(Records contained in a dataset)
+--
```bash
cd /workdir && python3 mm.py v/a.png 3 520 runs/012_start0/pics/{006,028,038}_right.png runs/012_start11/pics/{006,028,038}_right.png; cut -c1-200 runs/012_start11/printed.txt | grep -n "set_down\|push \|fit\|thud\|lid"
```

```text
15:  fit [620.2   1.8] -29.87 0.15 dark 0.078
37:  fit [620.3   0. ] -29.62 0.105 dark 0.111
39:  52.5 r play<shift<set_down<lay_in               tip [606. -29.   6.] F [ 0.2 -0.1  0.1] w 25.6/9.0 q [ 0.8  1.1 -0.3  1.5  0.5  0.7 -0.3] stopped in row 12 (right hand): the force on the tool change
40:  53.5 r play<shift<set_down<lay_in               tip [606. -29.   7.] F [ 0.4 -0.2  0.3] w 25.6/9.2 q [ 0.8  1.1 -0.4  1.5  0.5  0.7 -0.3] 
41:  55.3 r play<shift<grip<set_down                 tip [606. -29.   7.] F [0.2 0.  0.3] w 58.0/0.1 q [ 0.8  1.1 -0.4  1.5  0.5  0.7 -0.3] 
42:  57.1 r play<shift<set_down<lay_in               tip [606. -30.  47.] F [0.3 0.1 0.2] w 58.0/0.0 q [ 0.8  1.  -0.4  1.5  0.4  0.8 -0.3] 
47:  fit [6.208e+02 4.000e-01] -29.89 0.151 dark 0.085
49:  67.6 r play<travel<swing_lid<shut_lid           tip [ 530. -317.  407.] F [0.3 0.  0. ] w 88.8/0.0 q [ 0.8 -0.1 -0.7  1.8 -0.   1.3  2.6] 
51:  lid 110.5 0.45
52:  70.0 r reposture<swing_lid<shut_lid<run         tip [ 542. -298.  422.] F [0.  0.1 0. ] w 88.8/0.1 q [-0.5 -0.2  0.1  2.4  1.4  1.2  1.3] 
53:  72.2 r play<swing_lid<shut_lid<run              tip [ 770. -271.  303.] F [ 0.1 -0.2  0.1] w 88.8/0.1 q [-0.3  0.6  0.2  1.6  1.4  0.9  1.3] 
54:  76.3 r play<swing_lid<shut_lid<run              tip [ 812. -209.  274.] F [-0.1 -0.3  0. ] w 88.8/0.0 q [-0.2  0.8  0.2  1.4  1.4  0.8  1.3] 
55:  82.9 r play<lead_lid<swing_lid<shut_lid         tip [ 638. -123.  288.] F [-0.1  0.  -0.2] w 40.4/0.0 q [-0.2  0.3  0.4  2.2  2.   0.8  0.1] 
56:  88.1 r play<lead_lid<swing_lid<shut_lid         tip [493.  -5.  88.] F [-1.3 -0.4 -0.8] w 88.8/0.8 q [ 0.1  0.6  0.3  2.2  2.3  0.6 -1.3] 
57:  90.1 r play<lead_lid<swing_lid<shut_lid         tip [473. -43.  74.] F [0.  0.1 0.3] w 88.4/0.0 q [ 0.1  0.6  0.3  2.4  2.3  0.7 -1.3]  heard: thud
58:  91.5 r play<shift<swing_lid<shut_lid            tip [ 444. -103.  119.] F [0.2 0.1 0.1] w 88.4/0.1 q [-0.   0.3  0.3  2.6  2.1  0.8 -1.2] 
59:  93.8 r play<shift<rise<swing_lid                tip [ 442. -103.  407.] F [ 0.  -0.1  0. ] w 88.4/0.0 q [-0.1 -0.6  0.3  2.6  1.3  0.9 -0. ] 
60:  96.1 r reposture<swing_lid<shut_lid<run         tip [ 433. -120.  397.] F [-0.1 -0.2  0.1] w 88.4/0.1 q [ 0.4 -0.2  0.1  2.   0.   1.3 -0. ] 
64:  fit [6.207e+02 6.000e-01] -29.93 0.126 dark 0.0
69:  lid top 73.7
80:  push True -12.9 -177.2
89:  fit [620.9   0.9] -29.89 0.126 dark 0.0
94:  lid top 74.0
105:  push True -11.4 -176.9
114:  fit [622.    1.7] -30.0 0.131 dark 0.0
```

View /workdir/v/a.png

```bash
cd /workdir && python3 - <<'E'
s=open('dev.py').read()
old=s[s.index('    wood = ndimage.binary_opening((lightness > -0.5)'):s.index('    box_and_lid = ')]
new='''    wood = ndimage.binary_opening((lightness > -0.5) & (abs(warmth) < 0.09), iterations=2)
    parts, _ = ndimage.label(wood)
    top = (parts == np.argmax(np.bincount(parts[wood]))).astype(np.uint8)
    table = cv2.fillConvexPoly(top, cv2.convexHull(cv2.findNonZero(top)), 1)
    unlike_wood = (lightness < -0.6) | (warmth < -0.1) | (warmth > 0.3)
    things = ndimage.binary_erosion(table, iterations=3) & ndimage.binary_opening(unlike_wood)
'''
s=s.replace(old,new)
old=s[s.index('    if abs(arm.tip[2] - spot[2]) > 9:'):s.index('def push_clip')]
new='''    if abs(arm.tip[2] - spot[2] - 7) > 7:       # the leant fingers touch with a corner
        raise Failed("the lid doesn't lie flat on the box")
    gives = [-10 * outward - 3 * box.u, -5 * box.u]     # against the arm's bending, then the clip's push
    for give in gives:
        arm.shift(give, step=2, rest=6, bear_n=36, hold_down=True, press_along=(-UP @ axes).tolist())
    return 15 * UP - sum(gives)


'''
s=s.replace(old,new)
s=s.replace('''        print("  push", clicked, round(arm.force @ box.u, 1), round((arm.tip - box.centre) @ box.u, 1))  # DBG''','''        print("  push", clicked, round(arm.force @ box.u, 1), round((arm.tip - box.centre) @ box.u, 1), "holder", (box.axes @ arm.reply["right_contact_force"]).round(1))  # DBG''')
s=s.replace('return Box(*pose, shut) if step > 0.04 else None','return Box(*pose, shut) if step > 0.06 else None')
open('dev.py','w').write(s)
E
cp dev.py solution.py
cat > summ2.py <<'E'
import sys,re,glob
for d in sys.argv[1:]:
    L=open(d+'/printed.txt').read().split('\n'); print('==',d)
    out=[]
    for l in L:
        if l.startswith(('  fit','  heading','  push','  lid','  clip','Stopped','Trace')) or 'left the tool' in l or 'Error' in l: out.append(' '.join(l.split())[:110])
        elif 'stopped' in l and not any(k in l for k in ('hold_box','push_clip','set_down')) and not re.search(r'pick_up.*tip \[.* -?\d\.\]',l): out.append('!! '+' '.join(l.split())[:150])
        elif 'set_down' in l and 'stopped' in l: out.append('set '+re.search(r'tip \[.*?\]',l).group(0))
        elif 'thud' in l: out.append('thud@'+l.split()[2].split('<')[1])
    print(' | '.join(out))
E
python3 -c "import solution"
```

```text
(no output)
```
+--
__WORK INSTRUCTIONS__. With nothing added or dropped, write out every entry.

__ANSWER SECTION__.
```bash
cd /workdir && python3 mm.py v/a.png 3 520 runs/012_start0/pics/{006,028,038}_right.png runs/012_start11/pics/{006,028,038}_right.png; cut -c1-200 runs/012_start11/printed.txt | grep -n "set_down\|push \|fit\|thud\|lid"
```

```text
15:  fit [620.2   1.8] -29.87 0.15 dark 0.078
37:  fit [620.3   0. ] -29.62 0.105 dark 0.111
39:  52.5 r play<shift<set_down<lay_in               tip [606. -29.   6.] F [ 0.2 -0.1  0.1] w 25.6/9.0 q [ 0.8  1.1 -0.3  1.5  0.5  0.7 -0.3] stopped in row 12 (right hand): the force on the tool change
40:  53.5 r play<shift<set_down<lay_in               tip [606. -29.   7.] F [ 0.4 -0.2  0.3] w 25.6/9.2 q [ 0.8  1.1 -0.4  1.5  0.5  0.7 -0.3] 
41:  55.3 r play<shift<grip<set_down                 tip [606. -29.   7.] F [0.2 0.  0.3] w 58.0/0.1 q [ 0.8  1.1 -0.4  1.5  0.5  0.7 -0.3] 
42:  57.1 r play<shift<set_down<lay_in               tip [606. -30.  47.] F [0.3 0.1 0.2] w 58.0/0.0 q [ 0.8  1.  -0.4  1.5  0.4  0.8 -0.3] 
47:  fit [6.208e+02 4.000e-01] -29.89 0.151 dark 0.085
49:  67.6 r play<travel<swing_lid<shut_lid           tip [ 530. -317.  407.] F [0.3 0.  0. ] w 88.8/0.0 q [ 0.8 -0.1 -0.7  1.8 -0.   1.3  2.6] 
51:  lid 110.5 0.45
52:  70.0 r reposture<swing_lid<shut_lid<run         tip [ 542. -298.  422.] F [0.  0.1 0. ] w 88.8/0.1 q [-0.5 -0.2  0.1  2.4  1.4  1.2  1.3] 
53:  72.2 r play<swing_lid<shut_lid<run              tip [ 770. -271.  303.] F [ 0.1 -0.2  0.1] w 88.8/0.1 q [-0.3  0.6  0.2  1.6  1.4  0.9  1.3] 
54:  76.3 r play<swing_lid<shut_lid<run              tip [ 812. -209.  274.] F [-0.1 -0.3  0. ] w 88.8/0.0 q [-0.2  0.8  0.2  1.4  1.4  0.8  1.3] 
55:  82.9 r play<lead_lid<swing_lid<shut_lid         tip [ 638. -123.  288.] F [-0.1  0.  -0.2] w 40.4/0.0 q [-0.2  0.3  0.4  2.2  2.   0.8  0.1] 
56:  88.1 r play<lead_lid<swing_lid<shut_lid         tip [493.  -5.  88.] F [-1.3 -0.4 -0.8] w 88.8/0.8 q [ 0.1  0.6  0.3  2.2  2.3  0.6 -1.3] 
57:  90.1 r play<lead_lid<swing_lid<shut_lid         tip [473. -43.  74.] F [0.  0.1 0.3] w 88.4/0.0 q [ 0.1  0.6  0.3  2.4  2.3  0.7 -1.3]  heard: thud
58:  91.5 r play<shift<swing_lid<shut_lid            tip [ 444. -103.  119.] F [0.2 0.1 0.1] w 88.4/0.1 q [-0.   0.3  0.3  2.6  2.1  0.8 -1.2] 
59:  93.8 r play<shift<rise<swing_lid                tip [ 442. -103.  407.] F [ 0.  -0.1  0. ] w 88.4/0.0 q [-0.1 -0.6  0.3  2.6  1.3  0.9 -0. ] 
60:  96.1 r reposture<swing_lid<shut_lid<run         tip [ 433. -120.  397.] F [-0.1 -0.2  0.1] w 88.4/0.1 q [ 0.4 -0.2  0.1  2.   0.   1.3 -0. ] 
64:  fit [6.207e+02 6.000e-01] -29.93 0.126 dark 0.0
69:  lid top 73.7
80:  push True -12.9 -177.2
89:  fit [620.9   0.9] -29.89 0.126 dark 0.0
94:  lid top 74.0
105:  push True -11.4 -176.9
114:  fit [622.    1.7] -30.0 0.131 dark 0.0
```

View /workdir/v/a.png

```bash
cd /workdir && python3 - <<'E'
s=open('dev.py').read()
old=s[s.index('    wood = ndimage.binary_opening((lightness > -0.5)'):s.index('    box_and_lid = ')]
new='''    wood = ndimage.binary_opening((lightness > -0.5) & (abs(warmth) < 0.09), iterations=2)
    parts, _ = ndimage.label(wood)
    top = (parts == np.argmax(np.bincount(parts[wood]))).astype(np.uint8)
    table = cv2.fillConvexPoly(top, cv2.convexHull(cv2.findNonZero(top)), 1)
    unlike_wood = (lightness < -0.6) | (warmth < -0.1) | (warmth > 0.3)
    things = ndimage.binary_erosion(table, iterations=3) & ndimage.binary_opening(unlike_wood)
'''
s=s.replace(old,new)
old=s[s.index('    if abs(arm.tip[2] - spot[2]) > 9:'):s.index('def push_clip')]
new='''    if abs(arm.tip[2] - spot[2] - 7) > 7:       # the leant fingers touch with a corner
        raise Failed("the lid doesn't lie flat on the box")
    gives = [-10 * outward - 3 * box.u, -5 * box.u]     # against the arm's bending, then the clip's push
    for give in gives:
        arm.shift(give, step=2, rest=6, bear_n=36, hold_down=True, press_along=(-UP @ axes).tolist())
    return 15 * UP - sum(gives)


'''
s=s.replace(old,new)
s=s.replace('''        print("  push", clicked, round(arm.force @ box.u, 1), round((arm.tip - box.centre) @ box.u, 1))  # DBG''','''        print("  push", clicked, round(arm.force @ box.u, 1), round((arm.tip - box.centre) @ box.u, 1), "holder", (box.axes @ arm.reply["right_contact_force"]).round(1))  # DBG''')
s=s.replace('return Box(*pose, shut) if step > 0.04 else None','return Box(*pose, shut) if step > 0.06 else None')
open('dev.py','w').write(s)
E
cp dev.py solution.py
cat > summ2.py <<'E'
import sys,re,glob
for d in sys.argv[1:]:
    L=open(d+'/printed.txt').read().split('\n'); print('==',d)
    out=[]
    for l in L:
        if l.startswith(('  fit','  heading','  push','  lid','  clip','Stopped','Trace')) or 'left the tool' in l or 'Error' in l: out.append(' '.join(l.split())[:110])
        elif 'stopped' in l and not any(k in l for k in ('hold_box','push_clip','set_down')) and not re.search(r'pick_up.*tip \[.* -?\d\.\]',l): out.append('!! '+' '.join(l.split())[:150])
        elif 'set_down' in l and 'stopped' in l: out.append('set '+re.search(r'tip \[.*?\]',l).group(0))
        elif 'thud' in l: out.append('thud@'+l.split()[2].split('<')[1])
    print(' | '.join(out))
E
python3 -c "import solution"
```

```text
(no output)
```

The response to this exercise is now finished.